アメリカのティーンたちはファッションよりも外食費

アメリカのティーンたちはファッションよりも外食費

ミレニアルズの後の世代は「iジェネレーション」や「ジェネレーションZ」と呼ばれる、生まれた頃からスマートフォンと触れ合っている世代。なかでも2000年以降に生まれたアメリカのティーンたちは、ファッションよりも外食費に小遣いを遣うと言われているが、その傾向は今年も継続。それが投資にも影響するというが……


トレンディーな服より、スタバのコーヒーやハンバーガー

 毎春と秋に行われる投資銀行のパイパー・ジャフレーによる消費動向調査「Taking Stock With Teens」によると、今年も引き続き、ティーンエイジャーたちは、衣料品よりも、外食やテイクアウトなどに多く出費していることが分かった。

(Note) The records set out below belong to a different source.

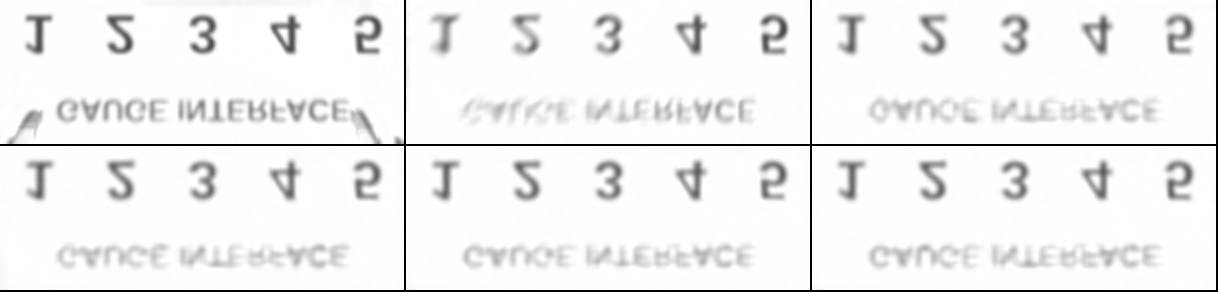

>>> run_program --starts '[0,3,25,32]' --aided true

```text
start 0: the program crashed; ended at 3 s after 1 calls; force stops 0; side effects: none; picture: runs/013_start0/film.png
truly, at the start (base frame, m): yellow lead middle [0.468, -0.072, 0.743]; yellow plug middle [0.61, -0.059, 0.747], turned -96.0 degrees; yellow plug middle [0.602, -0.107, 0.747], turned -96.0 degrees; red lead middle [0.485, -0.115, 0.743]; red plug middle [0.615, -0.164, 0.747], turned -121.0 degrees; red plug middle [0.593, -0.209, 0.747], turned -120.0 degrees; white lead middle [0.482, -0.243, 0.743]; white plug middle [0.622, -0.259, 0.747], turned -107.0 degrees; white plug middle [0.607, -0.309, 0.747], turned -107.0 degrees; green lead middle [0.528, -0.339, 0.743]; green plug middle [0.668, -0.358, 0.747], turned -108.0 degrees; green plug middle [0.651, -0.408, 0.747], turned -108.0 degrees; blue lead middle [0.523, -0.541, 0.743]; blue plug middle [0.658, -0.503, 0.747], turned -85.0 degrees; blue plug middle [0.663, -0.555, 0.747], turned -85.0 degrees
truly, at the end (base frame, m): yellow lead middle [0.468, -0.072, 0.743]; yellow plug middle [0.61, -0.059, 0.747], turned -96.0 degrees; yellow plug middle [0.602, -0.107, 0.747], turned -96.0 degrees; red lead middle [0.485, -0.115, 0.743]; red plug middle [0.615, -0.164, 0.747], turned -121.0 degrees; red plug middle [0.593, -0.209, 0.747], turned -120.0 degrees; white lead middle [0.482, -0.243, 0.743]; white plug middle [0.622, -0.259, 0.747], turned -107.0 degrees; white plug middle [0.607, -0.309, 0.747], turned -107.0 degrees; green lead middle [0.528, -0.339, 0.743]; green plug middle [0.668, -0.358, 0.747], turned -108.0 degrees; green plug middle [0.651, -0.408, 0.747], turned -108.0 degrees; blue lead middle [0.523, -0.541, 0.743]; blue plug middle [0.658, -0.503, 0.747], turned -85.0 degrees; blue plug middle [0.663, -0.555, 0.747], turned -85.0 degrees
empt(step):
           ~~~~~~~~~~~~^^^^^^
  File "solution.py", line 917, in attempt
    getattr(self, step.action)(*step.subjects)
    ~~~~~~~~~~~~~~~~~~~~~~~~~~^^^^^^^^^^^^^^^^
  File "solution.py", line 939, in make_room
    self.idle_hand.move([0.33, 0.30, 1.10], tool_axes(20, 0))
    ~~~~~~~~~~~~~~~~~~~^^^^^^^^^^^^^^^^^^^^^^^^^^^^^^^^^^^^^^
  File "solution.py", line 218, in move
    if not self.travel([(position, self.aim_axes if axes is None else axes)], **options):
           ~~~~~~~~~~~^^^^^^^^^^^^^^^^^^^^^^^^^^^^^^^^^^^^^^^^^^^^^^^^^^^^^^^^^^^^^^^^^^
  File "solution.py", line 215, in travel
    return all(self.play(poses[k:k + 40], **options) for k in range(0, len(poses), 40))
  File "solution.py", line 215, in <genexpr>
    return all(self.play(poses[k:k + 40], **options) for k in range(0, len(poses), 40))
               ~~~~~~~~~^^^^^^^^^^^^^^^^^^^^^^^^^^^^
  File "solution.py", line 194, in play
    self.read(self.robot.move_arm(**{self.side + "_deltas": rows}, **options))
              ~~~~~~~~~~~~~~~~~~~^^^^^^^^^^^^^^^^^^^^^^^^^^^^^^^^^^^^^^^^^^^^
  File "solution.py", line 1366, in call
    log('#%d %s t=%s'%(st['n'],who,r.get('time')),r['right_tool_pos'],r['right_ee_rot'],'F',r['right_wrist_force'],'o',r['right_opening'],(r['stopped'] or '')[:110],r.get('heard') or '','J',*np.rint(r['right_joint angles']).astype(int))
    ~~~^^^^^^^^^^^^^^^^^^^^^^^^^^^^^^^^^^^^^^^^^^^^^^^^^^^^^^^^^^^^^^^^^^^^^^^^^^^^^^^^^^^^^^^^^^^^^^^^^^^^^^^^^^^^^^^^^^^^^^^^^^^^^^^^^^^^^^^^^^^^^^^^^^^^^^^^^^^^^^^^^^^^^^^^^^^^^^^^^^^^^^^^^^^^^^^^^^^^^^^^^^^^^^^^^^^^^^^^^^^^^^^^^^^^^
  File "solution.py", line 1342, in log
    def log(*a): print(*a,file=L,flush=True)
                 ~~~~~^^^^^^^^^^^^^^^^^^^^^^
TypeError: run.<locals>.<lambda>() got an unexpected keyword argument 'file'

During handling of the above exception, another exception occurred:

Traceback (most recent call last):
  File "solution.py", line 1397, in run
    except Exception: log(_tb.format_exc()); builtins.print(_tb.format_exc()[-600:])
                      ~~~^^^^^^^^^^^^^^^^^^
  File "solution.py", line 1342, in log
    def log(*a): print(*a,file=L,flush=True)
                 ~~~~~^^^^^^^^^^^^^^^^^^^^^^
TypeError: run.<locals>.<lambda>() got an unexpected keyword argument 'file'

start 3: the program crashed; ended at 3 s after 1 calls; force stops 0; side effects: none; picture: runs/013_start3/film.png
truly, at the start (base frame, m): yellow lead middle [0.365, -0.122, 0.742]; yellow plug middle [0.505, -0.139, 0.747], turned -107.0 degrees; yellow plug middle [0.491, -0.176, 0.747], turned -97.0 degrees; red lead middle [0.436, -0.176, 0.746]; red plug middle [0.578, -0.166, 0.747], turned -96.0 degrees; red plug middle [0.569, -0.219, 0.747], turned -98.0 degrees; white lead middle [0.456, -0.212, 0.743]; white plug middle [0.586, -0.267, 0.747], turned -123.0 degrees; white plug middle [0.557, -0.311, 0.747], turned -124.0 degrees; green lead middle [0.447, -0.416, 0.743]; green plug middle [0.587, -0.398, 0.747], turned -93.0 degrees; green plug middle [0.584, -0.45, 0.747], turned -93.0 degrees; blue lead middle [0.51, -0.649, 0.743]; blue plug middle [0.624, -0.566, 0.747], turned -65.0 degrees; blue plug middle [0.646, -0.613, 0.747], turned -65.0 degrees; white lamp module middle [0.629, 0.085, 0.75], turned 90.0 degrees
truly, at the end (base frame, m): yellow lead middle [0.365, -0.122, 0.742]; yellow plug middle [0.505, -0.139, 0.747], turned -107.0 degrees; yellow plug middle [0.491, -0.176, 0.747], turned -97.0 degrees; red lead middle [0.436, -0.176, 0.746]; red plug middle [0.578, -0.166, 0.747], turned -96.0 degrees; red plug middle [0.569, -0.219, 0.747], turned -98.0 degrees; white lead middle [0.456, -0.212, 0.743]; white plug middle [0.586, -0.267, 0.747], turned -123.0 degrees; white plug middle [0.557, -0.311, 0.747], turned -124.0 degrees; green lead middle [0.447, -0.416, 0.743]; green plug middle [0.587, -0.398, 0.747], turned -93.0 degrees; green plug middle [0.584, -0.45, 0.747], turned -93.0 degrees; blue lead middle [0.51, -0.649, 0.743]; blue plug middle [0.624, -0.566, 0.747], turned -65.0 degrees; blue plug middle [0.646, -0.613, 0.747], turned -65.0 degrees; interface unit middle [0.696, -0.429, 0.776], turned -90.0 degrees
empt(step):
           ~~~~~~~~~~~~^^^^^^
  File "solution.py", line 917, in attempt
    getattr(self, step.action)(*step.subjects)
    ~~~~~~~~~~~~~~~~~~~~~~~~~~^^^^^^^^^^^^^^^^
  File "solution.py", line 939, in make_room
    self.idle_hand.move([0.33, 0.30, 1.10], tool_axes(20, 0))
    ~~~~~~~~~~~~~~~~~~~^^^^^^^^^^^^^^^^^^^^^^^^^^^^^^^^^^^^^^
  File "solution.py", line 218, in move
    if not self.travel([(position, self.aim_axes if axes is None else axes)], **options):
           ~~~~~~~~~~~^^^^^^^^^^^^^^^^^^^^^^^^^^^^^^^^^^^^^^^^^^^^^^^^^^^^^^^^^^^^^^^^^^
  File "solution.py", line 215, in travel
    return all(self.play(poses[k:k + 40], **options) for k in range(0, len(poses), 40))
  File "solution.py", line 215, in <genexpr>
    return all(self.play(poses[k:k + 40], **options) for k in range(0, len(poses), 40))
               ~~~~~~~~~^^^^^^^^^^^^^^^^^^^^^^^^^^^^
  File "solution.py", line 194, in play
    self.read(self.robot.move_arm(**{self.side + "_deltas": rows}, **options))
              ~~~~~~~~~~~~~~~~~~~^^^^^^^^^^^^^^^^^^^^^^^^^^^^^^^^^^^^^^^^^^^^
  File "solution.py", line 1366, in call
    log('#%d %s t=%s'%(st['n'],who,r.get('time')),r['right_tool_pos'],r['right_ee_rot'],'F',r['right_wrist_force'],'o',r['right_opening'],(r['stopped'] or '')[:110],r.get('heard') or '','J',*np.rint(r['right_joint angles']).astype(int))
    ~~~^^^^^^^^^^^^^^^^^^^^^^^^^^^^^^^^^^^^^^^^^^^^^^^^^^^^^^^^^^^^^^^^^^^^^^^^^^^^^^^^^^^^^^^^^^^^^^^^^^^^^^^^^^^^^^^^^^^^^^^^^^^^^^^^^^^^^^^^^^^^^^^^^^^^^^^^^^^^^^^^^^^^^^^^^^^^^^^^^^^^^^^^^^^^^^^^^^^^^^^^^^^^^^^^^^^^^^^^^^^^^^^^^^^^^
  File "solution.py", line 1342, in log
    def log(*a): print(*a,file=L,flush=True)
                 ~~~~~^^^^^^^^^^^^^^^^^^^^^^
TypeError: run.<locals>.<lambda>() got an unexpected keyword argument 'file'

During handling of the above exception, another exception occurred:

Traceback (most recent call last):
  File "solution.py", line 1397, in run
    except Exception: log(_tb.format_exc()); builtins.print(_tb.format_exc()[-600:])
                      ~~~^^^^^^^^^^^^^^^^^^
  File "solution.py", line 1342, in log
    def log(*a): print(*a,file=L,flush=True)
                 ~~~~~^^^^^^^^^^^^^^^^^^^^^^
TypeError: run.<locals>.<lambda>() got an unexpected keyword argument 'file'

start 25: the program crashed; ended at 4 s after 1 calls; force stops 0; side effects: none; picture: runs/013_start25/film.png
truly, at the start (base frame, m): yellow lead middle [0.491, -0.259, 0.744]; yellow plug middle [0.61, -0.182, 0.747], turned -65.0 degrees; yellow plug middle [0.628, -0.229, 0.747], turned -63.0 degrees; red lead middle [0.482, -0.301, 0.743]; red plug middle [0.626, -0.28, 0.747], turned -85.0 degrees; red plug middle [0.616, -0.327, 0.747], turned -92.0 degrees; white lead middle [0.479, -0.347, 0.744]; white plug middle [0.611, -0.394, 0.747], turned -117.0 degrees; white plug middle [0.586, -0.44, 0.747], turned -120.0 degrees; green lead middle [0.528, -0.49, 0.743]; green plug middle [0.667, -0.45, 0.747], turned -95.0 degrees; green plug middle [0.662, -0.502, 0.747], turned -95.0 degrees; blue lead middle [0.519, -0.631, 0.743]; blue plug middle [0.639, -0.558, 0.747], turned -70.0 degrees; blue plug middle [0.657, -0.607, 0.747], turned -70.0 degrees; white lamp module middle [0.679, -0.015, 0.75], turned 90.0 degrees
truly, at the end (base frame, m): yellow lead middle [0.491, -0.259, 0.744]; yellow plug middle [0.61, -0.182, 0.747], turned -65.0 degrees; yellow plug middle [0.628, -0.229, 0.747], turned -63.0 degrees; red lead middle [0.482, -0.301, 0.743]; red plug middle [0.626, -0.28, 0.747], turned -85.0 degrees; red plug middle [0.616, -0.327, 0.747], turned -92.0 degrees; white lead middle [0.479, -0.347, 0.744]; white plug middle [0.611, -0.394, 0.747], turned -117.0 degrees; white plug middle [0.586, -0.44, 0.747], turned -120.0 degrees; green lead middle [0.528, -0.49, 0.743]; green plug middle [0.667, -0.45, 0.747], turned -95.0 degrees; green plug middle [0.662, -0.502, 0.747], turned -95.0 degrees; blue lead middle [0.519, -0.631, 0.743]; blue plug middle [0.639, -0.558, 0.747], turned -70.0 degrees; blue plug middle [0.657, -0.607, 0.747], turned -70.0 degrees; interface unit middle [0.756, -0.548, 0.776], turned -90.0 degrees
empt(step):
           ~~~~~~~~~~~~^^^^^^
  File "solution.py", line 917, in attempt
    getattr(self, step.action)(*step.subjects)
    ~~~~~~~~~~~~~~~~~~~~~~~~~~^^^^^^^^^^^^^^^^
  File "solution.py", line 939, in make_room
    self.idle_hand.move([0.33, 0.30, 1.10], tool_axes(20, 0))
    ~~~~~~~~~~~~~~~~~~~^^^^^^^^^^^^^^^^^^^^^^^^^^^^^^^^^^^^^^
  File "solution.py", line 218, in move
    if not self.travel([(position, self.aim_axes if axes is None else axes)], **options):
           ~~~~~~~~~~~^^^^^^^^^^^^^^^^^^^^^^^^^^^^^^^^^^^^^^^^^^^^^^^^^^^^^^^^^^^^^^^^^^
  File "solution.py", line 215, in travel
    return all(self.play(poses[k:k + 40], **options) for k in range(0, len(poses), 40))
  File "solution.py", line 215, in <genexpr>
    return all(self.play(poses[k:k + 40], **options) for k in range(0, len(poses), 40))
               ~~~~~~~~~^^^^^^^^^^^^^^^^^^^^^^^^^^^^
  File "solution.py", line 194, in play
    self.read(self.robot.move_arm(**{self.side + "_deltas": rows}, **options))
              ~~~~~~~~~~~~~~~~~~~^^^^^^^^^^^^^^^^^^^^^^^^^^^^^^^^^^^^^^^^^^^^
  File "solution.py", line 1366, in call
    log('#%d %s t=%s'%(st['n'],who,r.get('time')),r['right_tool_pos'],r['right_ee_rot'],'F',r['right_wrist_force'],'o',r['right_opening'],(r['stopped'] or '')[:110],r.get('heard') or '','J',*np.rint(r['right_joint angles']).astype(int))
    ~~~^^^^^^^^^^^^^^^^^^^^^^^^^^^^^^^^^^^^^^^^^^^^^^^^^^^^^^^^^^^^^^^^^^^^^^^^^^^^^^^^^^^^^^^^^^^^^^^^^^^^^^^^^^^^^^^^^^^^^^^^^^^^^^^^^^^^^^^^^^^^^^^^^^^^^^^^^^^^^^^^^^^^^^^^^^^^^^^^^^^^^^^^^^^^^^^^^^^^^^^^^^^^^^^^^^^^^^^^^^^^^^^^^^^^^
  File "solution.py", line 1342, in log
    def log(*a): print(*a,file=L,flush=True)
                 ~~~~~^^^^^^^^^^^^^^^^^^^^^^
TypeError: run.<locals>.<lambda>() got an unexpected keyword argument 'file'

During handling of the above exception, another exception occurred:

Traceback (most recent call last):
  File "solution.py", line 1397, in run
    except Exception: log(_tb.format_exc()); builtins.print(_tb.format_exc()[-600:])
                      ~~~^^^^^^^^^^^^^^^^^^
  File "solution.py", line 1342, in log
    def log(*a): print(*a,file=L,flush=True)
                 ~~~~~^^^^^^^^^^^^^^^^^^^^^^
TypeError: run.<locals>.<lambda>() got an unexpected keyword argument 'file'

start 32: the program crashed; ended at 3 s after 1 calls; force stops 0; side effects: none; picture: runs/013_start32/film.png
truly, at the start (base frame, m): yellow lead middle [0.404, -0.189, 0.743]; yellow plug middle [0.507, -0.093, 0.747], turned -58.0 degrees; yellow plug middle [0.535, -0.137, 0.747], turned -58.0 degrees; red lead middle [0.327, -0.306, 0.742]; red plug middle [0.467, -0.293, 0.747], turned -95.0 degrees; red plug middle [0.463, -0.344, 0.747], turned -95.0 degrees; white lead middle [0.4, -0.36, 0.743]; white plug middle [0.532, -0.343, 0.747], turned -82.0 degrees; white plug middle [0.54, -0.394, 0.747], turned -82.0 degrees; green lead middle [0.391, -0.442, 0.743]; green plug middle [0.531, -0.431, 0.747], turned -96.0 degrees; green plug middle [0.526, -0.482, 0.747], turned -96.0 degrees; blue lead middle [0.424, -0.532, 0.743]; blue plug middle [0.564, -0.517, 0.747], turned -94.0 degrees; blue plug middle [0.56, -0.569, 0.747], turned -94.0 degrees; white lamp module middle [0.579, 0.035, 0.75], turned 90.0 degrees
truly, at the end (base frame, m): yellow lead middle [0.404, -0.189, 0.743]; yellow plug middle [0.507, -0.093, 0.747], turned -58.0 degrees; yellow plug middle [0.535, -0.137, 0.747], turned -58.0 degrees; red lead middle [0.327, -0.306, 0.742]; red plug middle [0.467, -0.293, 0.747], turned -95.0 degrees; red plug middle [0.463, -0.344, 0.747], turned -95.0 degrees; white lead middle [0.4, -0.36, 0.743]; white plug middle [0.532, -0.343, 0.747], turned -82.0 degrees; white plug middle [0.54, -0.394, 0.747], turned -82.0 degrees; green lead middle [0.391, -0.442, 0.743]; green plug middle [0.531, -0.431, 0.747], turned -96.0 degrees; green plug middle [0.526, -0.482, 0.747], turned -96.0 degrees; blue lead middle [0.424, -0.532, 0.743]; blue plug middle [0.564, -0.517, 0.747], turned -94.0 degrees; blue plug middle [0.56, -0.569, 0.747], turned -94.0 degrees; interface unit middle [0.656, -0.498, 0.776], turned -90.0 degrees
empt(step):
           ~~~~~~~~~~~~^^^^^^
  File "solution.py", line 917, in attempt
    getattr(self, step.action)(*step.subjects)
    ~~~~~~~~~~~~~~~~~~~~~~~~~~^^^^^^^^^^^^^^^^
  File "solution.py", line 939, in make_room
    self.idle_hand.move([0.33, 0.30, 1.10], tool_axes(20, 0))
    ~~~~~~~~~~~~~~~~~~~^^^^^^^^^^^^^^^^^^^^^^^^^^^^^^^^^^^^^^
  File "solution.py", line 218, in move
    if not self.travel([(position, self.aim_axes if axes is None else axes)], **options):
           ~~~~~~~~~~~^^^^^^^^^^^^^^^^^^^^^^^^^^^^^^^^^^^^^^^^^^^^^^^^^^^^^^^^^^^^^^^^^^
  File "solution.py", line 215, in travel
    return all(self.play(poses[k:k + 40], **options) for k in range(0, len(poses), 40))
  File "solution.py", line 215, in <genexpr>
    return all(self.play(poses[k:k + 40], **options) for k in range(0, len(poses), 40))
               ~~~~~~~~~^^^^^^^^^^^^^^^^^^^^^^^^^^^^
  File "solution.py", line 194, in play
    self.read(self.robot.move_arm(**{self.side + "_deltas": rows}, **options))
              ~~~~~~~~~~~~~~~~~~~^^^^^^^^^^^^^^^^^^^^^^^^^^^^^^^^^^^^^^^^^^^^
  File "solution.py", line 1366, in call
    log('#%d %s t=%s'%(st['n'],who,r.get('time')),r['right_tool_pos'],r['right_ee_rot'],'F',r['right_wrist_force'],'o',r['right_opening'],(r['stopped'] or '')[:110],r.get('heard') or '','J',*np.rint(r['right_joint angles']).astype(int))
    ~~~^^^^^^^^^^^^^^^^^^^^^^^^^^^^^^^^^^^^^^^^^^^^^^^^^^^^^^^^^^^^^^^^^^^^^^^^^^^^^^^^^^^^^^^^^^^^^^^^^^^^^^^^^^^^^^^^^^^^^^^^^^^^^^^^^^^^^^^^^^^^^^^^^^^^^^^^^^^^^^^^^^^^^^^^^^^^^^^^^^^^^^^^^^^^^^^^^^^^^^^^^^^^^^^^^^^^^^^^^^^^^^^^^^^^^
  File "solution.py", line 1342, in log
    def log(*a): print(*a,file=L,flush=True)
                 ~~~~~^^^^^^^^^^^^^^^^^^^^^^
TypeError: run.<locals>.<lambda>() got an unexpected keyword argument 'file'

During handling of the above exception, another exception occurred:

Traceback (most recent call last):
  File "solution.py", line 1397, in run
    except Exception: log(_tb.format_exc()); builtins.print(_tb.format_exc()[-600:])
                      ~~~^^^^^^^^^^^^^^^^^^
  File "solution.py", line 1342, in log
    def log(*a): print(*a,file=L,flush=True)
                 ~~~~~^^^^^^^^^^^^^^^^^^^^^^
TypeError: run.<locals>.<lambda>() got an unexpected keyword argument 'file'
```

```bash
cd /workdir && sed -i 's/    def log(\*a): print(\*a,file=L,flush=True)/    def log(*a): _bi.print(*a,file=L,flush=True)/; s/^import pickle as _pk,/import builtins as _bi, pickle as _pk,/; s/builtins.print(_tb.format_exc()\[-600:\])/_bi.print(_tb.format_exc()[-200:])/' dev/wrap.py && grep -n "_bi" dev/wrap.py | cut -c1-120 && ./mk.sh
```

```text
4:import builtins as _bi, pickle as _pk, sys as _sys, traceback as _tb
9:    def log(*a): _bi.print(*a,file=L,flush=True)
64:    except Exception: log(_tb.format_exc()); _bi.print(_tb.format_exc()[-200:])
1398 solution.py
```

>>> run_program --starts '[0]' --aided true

 この調査は平均年齢16歳の6,000人のティーンエイジャーを対象に行われ、うち1,400人は家族の平均所得が$100,000(約1020万円)と高く、4,600人は$56,000(570万円)と平均的な家庭の子供たちだった。所得が高い家の子供たちは、小遣いの24%を外食費、20%を衣料品などに遣い、平均的な所得の家庭の子供たちの場合は、21%が外食費、19%が衣料品という結果だった。前者は2014年からこの傾向が続いており、後者はその年によって外食費と衣料品の順位が入れ替わっている。

今後の主要顧客層となる「iジェネレーション世代」

 現在16歳前後のポスト・ミレニアルズ世代は、iジェネレーションやジェネレーションZ、ジェンZと呼ばれる1990年半ば以降に生まれた人たちで、生まれた頃からデジタル慣れしている世代だ。彼らが成長すると、今よりもさらに大きな顧客層になるため、企業やブランドもこの層の好みや傾向調査に余念がない。

 興味深い新傾向は、この世代は、外食は夜が全体の66%を占め(昼20%、朝2%)、2009年の調査では57%のティーンがフルサービスのレストランを好んだのに対し、2018年春の調査ではティーンの65%が、フルサービスではないレストラン・チェーンを好む結果が出た。最も人気が高かった飲食ブランドはスターバックス、最も人気が高いレストランは、フライドチキン・サンドイッチのファストフード店、Chick-fil-Aだった。

 この調査を行なった投資銀行のニコール・ミラー・レーガン分析担当者によると、過去17回の同世論調査において、スターバックスは高収入世帯層のティーンからは13回、平均収入世帯のティーンからは16回も1位に選ばれており、「今年の投資対象として最も優秀な企業として推薦。シェアーも$70まで上がる見込み」とコメントしている。「iジェネレーション世代」の動向を必死になって知りたいのは、企業やブランドのマーケティング部署だけでなく、投資銀行も同様なようだ。